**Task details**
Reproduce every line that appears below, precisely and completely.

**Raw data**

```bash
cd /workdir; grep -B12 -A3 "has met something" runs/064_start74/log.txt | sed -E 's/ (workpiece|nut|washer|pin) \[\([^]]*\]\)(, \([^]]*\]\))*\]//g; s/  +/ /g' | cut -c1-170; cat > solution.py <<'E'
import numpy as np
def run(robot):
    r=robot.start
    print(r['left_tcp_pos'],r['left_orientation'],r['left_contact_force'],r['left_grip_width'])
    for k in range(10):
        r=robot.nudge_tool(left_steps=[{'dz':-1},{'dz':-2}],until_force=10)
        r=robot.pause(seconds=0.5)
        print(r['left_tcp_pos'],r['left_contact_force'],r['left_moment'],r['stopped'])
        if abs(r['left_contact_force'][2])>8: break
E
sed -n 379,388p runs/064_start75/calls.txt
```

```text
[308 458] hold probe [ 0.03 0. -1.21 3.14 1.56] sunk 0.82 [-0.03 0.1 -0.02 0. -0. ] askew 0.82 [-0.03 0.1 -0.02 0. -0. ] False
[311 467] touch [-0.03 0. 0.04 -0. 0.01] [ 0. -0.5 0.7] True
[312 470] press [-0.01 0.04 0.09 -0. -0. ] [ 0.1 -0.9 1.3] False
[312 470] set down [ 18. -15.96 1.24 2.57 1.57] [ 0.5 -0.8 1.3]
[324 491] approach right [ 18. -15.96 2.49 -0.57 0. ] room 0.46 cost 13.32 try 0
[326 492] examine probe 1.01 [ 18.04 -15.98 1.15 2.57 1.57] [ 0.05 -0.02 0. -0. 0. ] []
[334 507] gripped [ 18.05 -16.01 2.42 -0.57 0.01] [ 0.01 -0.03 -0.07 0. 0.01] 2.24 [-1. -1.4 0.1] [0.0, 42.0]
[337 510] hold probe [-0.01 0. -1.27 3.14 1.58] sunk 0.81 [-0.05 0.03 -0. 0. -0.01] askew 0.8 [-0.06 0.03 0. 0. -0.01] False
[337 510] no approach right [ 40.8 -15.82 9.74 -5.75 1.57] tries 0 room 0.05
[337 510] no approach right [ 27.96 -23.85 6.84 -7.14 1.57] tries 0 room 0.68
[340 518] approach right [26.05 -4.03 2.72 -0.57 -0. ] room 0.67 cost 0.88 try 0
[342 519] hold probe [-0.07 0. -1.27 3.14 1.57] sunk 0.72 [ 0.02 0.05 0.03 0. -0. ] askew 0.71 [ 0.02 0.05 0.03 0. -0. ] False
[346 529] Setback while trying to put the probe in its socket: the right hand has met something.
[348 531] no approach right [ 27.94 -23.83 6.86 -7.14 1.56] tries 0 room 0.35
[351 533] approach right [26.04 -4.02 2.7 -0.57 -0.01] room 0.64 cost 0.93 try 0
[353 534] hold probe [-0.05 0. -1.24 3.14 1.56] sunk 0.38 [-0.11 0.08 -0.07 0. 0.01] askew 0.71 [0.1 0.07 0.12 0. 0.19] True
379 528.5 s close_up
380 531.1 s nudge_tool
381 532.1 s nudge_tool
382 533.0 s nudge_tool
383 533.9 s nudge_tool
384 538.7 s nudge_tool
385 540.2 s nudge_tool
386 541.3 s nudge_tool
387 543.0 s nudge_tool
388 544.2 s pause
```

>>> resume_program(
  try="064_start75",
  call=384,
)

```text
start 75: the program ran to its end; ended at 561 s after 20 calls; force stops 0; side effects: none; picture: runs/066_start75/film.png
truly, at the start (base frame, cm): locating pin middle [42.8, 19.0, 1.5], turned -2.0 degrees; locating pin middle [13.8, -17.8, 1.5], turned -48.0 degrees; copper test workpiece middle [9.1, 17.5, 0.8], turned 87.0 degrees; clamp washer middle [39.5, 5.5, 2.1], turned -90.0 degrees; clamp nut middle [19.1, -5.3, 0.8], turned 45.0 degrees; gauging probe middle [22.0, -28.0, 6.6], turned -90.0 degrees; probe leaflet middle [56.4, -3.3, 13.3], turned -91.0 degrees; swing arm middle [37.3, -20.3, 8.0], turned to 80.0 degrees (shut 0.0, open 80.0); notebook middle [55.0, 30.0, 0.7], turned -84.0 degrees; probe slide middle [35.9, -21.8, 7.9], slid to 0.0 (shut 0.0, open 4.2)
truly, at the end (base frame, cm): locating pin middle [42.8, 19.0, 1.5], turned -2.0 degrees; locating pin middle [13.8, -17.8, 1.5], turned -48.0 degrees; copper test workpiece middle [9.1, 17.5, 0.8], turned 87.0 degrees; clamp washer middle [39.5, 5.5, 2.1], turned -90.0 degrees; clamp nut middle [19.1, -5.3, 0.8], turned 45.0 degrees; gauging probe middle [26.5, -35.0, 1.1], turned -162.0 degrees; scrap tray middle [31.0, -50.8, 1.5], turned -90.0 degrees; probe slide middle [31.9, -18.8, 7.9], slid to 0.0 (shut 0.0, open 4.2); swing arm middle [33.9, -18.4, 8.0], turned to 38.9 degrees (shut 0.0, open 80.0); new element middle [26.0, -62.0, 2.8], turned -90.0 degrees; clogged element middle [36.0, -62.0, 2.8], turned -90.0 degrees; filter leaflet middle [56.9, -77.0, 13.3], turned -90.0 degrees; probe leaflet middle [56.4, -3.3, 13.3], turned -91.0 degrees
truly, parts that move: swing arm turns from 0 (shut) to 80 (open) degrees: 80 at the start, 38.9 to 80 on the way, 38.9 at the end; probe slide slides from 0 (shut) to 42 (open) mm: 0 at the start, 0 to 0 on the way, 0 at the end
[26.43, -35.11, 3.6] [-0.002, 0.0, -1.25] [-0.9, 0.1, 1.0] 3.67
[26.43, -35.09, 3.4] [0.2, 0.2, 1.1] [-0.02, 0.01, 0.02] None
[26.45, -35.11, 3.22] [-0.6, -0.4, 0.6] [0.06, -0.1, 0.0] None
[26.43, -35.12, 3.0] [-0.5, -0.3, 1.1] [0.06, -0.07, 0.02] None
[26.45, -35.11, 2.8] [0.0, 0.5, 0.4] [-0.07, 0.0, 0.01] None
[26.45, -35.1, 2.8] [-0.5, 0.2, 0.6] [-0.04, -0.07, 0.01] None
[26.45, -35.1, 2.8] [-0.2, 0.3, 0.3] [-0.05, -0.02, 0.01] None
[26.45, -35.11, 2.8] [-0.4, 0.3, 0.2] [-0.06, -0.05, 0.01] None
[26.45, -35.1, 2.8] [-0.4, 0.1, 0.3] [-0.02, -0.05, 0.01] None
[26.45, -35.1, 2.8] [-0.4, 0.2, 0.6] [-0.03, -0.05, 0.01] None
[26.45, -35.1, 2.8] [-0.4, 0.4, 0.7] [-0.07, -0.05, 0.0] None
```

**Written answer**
```bash
cd /workdir; grep -B12 -A3 "has met something" runs/064_start74/log.txt | sed -E 's/ (workpiece|nut|washer|pin) \[\([^]]*\]\)(, \([^]]*\]\))*\]//g; s/  +/ /g' | cut -c1-170; cat > solution.py <<'E'
import numpy as np
def run(robot):
    r=robot.start
    print(r['left_tcp_pos'],r['left_orientation'],r['left_contact_force'],r['left_grip_width'])
    for k in range(10):
        r=robot.nudge_tool(left_steps=[{'dz':-1},{'dz':-2}],until_force=10)
        r=robot.pause(seconds=0.5)
        print(r['left_tcp_pos'],r['left_contact_force'],r['left_moment'],r['stopped'])
        if abs(r['left_contact_force'][2])>8: break
E
sed -n 379,388p runs/064_start75/calls.txt
```

```text
[308 458] hold probe [ 0.03 0. -1.21 3.14 1.56] sunk 0.82 [-0.03 0.1 -0.02 0. -0. ] askew 0.82 [-0.03 0.1 -0.02 0. -0. ] False
[311 467] touch [-0.03 0. 0.04 -0. 0.01] [ 0. -0.5 0.7] True
[312 470] press [-0.01 0.04 0.09 -0. -0. ] [ 0.1 -0.9 1.3] False
[312 470] set down [ 18. -15.96 1.24 2.57 1.57] [ 0.5 -0.8 1.3]
[324 491] approach right [ 18. -15.96 2.49 -0.57 0. ] room 0.46 cost 13.32 try 0
[326 492] examine probe 1.01 [ 18.04 -15.98 1.15 2.57 1.57] [ 0.05 -0.02 0. -0. 0. ] []
[334 507] gripped [ 18.05 -16.01 2.42 -0.57 0.01] [ 0.01 -0.03 -0.07 0. 0.01] 2.24 [-1. -1.4 0.1] [0.0, 42.0]
[337 510] hold probe [-0.01 0. -1.27 3.14 1.58] sunk 0.81 [-0.05 0.03 -0. 0. -0.01] askew 0.8 [-0.06 0.03 0. 0. -0.01] False
[337 510] no approach right [ 40.8 -15.82 9.74 -5.75 1.57] tries 0 room 0.05
[337 510] no approach right [ 27.96 -23.85 6.84 -7.14 1.57] tries 0 room 0.68
[340 518] approach right [26.05 -4.03 2.72 -0.57 -0. ] room 0.67 cost 0.88 try 0
[342 519] hold probe [-0.07 0. -1.27 3.14 1.57] sunk 0.72 [ 0.02 0.05 0.03 0. -0. ] askew 0.71 [ 0.02 0.05 0.03 0. -0. ] False
[346 529] Setback while trying to put the probe in its socket: the right hand has met something.
[348 531] no approach right [ 27.94 -23.83 6.86 -7.14 1.56] tries 0 room 0.35
[351 533] approach right [26.04 -4.02 2.7 -0.57 -0.01] room 0.64 cost 0.93 try 0
[353 534] hold probe [-0.05 0. -1.24 3.14 1.56] sunk 0.38 [-0.11 0.08 -0.07 0. 0.01] askew 0.71 [0.1 0.07 0.12 0. 0.19] True
379 528.5 s close_up
380 531.1 s nudge_tool
381 532.1 s nudge_tool
382 533.0 s nudge_tool
383 533.9 s nudge_tool
384 538.7 s nudge_tool
385 540.2 s nudge_tool
386 541.3 s nudge_tool
387 543.0 s nudge_tool
388 544.2 s pause
```

>>> resume_program(
  try="064_start75",
  call=384,
)

```text
start 75: the program ran to its end; ended at 561 s after 20 calls; force stops 0; side effects: none; picture: runs/066_start75/film.png
truly, at the start (base frame, cm): locating pin middle [42.8, 19.0, 1.5], turned -2.0 degrees; locating pin middle [13.8, -17.8, 1.5], turned -48.0 degrees; copper test workpiece middle [9.1, 17.5, 0.8], turned 87.0 degrees; clamp washer middle [39.5, 5.5, 2.1], turned -90.0 degrees; clamp nut middle [19.1, -5.3, 0.8], turned 45.0 degrees; gauging probe middle [22.0, -28.0, 6.6], turned -90.0 degrees; probe leaflet middle [56.4, -3.3, 13.3], turned -91.0 degrees; swing arm middle [37.3, -20.3, 8.0], turned to 80.0 degrees (shut 0.0, open 80.0); notebook middle [55.0, 30.0, 0.7], turned -84.0 degrees; probe slide middle [35.9, -21.8, 7.9], slid to 0.0 (shut 0.0, open 4.2)
truly, at the end (base frame, cm): locating pin middle [42.8, 19.0, 1.5], turned -2.0 degrees; locating pin middle [13.8, -17.8, 1.5], turned -48.0 degrees; copper test workpiece middle [9.1, 17.5, 0.8], turned 87.0 degrees; clamp washer middle [39.5, 5.5, 2.1], turned -90.0 degrees; clamp nut middle [19.1, -5.3, 0.8], turned 45.0 degrees; gauging probe middle [26.5, -35.0, 1.1], turned -162.0 degrees; scrap tray middle [31.0, -50.8, 1.5], turned -90.0 degrees; probe slide middle [31.9, -18.8, 7.9], slid to 0.0 (shut 0.0, open 4.2); swing arm middle [33.9, -18.4, 8.0], turned to 38.9 degrees (shut 0.0, open 80.0); new element middle [26.0, -62.0, 2.8], turned -90.0 degrees; clogged element middle [36.0, -62.0, 2.8], turned -90.0 degrees; filter leaflet middle [56.9, -77.0, 13.3], turned -90.0 degrees; probe leaflet middle [56.4, -3.3, 13.3], turned -91.0 degrees
truly, parts that move: swing arm turns from 0 (shut) to 80 (open) degrees: 80 at the start, 38.9 to 80 on the way, 38.9 at the end; probe slide slides from 0 (shut) to 42 (open) mm: 0 at the start, 0 to 0 on the way, 0 at the end
[26.43, -35.11, 3.6] [-0.002, 0.0, -1.25] [-0.9, 0.1, 1.0] 3.67
[26.43, -35.09, 3.4] [0.2, 0.2, 1.1] [-0.02, 0.01, 0.02] None
[26.45, -35.11, 3.22] [-0.6, -0.4, 0.6] [0.06, -0.1, 0.0] None
[26.43, -35.12, 3.0] [-0.5, -0.3, 1.1] [0.06, -0.07, 0.02] None
[26.45, -35.11, 2.8] [0.0, 0.5, 0.4] [-0.07, 0.0, 0.01] None
[26.45, -35.1, 2.8] [-0.5, 0.2, 0.6] [-0.04, -0.07, 0.01] None
[26.45, -35.1, 2.8] [-0.2, 0.3, 0.3] [-0.05, -0.02, 0.01] None
[26.45, -35.11, 2.8] [-0.4, 0.3, 0.2] [-0.06, -0.05, 0.01] None
[26.45, -35.1, 2.8] [-0.4, 0.1, 0.3] [-0.02, -0.05, 0.01] None
[26.45, -35.1, 2.8] [-0.4, 0.2, 0.6] [-0.03, -0.05, 0.01] None
[26.45, -35.1, 2.8] [-0.4, 0.4, 0.7] [-0.07, -0.05, 0.0] None
```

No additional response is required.